A stretch of three straight wins injected hope into the Elco side, and cut the Raiders’ deficit to 30-14. Doing the damage for Elco were Austin Rueppel, with a 3-0 shutout at 152, Zach Bankus, with a 3:49, 15-0 technical fall at 160, and Alex Centeno, who turned an early 7-2 deficit into a 3:49 pin at 170.
But freshman Brandon Light stopped the A-C bleeding at 182, by logging a 4:35 fall that made it 36-14. And Orfino closed out the decision a weight class later.
“Brandon Light’s a ninth-grader,” said Mike Miller. “He’s a kid wrestling with men. At 182, he’s wrestling a lot of juniors and seniors. He really hasn’t wrestled any freshmen. He’s a big strong kid, and he’s just getting better.
“It’s (the possibility of going to districts as a team) a big deal,” continued Miller. “Coach (Jerome) Simon and I look at it and we talk about it. But we don’t talk to the kids about it. It’s undue pressure. They don’t need to have that pressure on them. But you always want to wrestle the tougher schools.”
“We’ve got guys hurt, and hopefully they’re not going to be season-ending injuries,” said Chad Miller. “Now’s the time to start looking at the individual stuff. But I don’t evaluate our team on how we do in the postseason.

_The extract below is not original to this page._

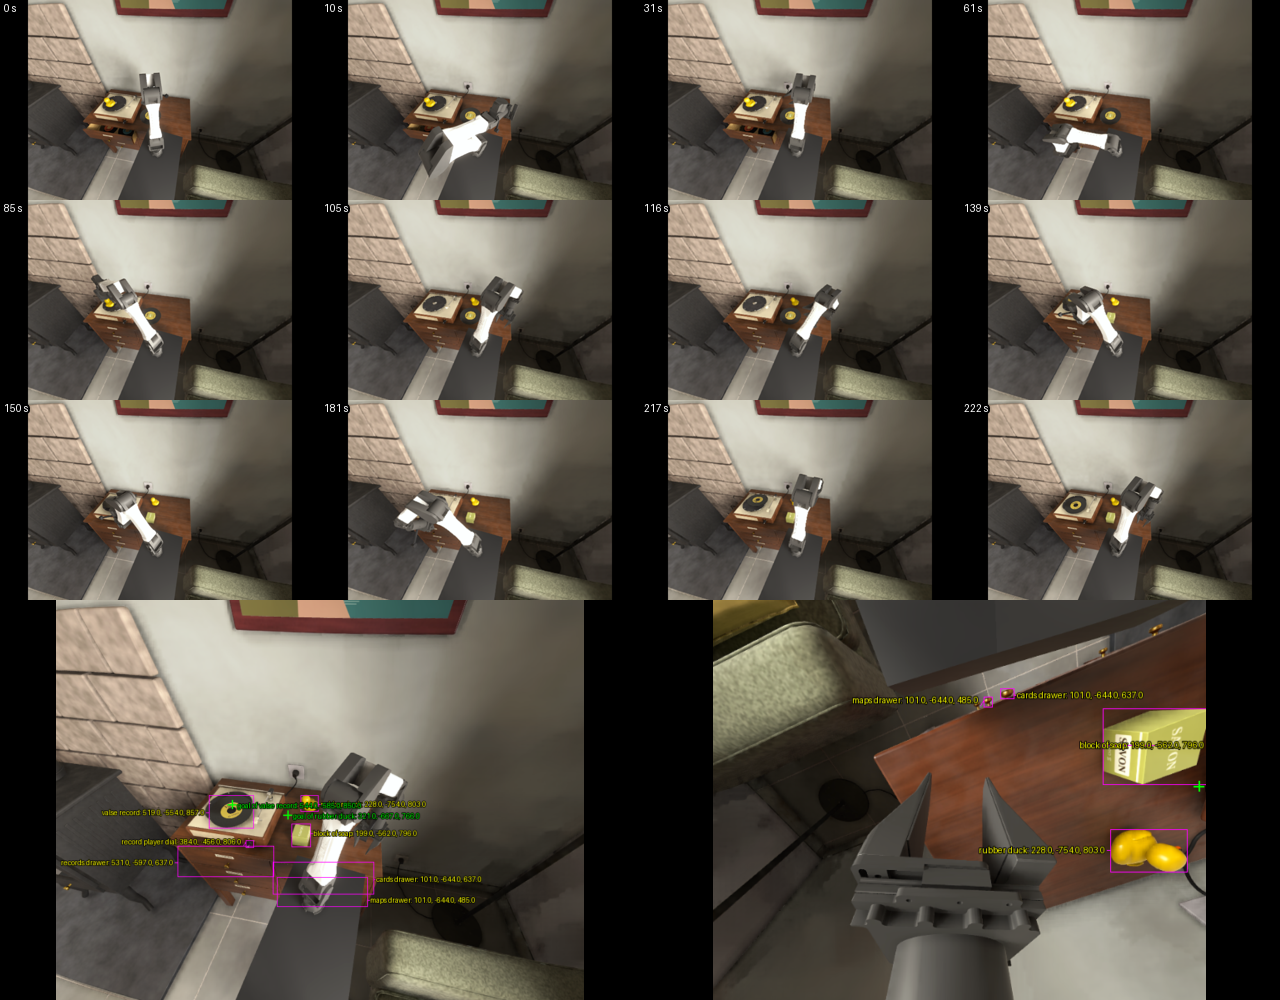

“Yeah, we knew it (the season) was going to be tough,” Miller added. “If you would’ve told me at the beginning of the season we’d be 13-9, I would’ve taken it in a heart beat. Northern Lebanon’s the only team which everything fell in line. It’s at a point where we’ve been shooting ourselves in the foot.”
Little Dutchman 106-pounder Josh Renninger needed a mere 29 seconds to record a fall, while 113-pound teammate Matt Darok notched a 9-2 major decision. For Elco, Chris Kreider pinned his man in 1:27 at 220 and Wes Bankus was the recipient of a forfeit at heavyweight.
“At the beginning of the season, I thought we had a shot at the section,” said Mike Miller. “But we knew we didn’t match up well with Donegal. And that’s the way it panned out. I didn’t think about Northern Lebanon going in, because I didn’t know about the Blatts (twins). In (Class) AA, two good guys can make a big difference. That’s a lot of points.
“If you would’ve told me at the beginning of the season that we were going to be 4-2 in the section, I would’ve taken it,” Miller added. “I can’t say I’m disappointed. We got max effort from everyone.”
Both the Little Dutchmen and Raiders will compete at the Lancaster-Lebanon League wrestling championships at Conestoga Valley, Friday and Saturday.
“Since my first year, we’ve never won (just) one match in the section,” said Chad Miller. “One year we won three matches, and that was our worst year. The key for us the last couple of years has been filling weight classes and working hard.
“It’s not like the power has shifted,” concluded Miller. “I thought we had a shot at the section this year. Things just didn’t work out. Obviously 1-5, that’s our worst year in a while. It is what it is. We’ll take it, and hopefully learn from it. Hopefully we can compete in the county tournament (Feb. 9).”